RR - you make some excellent points and a methodology of distribution that I had neither thought of nor heard espoused by anyone in this debate. I would take your idea one step further, in allowing the purchase of insurance across state lines. In this way, the lowest price insurance would be available regardless of the location of the insurer. I would disagree, however, in allowing the government any power to regulate pre-existing conditions, coverage requirements, co-pays and deductibles - that should be up to the individual insurer in how it markets its product. Competing firms will make the most attractive product available based on the firm's morbidity experience and the pool of insureds under its plan. I would also like to see small businesses who would be otherwise be ineligible to purchase group insurance to pool their businesses together and purchase group insurance from a common carrier - that would provide coverage for most individuals otherwise not covered in the present system.
Originally Posted by fritz3552
Totally and completely agree about opening up the market to sell across state lines. A complete oversight on my part not to have included that in my original post.
However, pre-existing conditions will have to be resolved through regulation. Not something the market can or will cover. But the beauty of my idea is that, once this system is in place, covering them won't be a big deal. As it is now, if you move from group coverage to group coverage, pre-existing conditions ARE covered.
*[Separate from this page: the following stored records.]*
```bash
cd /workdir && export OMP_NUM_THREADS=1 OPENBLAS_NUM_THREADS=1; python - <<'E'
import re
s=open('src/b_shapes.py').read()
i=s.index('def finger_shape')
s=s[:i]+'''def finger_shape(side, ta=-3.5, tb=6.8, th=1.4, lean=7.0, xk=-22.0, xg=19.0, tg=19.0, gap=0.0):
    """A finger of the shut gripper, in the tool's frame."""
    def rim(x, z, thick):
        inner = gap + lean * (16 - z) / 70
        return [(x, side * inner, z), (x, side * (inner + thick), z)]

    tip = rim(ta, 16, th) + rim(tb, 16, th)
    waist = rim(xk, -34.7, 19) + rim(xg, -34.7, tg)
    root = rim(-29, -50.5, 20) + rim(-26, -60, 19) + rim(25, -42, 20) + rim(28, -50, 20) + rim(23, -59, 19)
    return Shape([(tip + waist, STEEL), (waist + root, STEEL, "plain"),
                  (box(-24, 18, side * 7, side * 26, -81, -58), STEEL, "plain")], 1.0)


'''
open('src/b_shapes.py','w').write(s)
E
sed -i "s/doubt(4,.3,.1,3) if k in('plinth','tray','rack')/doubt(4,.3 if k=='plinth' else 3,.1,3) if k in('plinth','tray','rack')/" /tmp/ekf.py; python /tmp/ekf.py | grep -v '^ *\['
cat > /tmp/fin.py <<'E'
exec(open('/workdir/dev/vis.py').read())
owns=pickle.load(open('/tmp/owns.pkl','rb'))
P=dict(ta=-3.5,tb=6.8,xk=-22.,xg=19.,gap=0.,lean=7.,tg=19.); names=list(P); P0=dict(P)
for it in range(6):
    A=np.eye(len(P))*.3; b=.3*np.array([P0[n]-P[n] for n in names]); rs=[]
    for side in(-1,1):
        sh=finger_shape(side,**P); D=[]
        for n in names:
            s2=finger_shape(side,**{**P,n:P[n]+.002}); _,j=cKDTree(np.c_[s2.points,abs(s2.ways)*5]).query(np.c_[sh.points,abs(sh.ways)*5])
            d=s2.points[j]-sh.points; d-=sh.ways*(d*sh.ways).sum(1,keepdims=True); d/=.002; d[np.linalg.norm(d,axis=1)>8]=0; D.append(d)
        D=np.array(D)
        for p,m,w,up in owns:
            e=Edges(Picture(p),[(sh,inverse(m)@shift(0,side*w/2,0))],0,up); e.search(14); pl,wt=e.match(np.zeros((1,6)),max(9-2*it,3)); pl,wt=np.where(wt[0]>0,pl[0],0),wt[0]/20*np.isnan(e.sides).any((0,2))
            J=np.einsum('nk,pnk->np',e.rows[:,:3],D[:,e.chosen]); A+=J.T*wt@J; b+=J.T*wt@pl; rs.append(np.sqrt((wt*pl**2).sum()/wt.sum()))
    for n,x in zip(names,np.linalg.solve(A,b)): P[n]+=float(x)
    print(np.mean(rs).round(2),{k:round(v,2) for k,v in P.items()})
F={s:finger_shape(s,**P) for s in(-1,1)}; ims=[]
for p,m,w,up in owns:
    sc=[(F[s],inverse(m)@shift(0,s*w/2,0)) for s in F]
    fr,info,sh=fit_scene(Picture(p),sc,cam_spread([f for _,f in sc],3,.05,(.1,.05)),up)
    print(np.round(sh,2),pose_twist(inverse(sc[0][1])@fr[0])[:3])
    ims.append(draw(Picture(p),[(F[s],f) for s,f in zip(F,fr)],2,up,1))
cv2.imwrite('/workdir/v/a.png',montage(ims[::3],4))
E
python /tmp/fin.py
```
Once we have everybody (well, everybody here legally; I would provide coverage to legal residents even if not citizens but deny coverage to all illegals) under the tent through a voucher system, we can do the same thing. The key is getting everyone into the insurance pool. Once there, the logic of exempting pre-existing conditions (can't by insurance for something that's already happened) vanishes.
What the market could do is create different plans within the context of those requirements. For example, company A might offer better drug coverage but not so good coverage for, say, hospitalizations while company B might offer better hospitalization coverage and not so good drug coverage. The market can tailor to what people want, and people will still have to think for themselves about what suits them best.
One last thing that never gets mentioned about opening up the market across state lines. As much as I don't like it, opening up the market will probably require creation of a federal insurance commissioner. Right now insurance companies are regulated and controlled only by state insurance commissioners. Once the market opens nationally, and it absolutely should, there will be a need to regulate nationally along the lines of the SEC. I don't like it, but I'm willing to accept it as a small price to pay for opening up the market.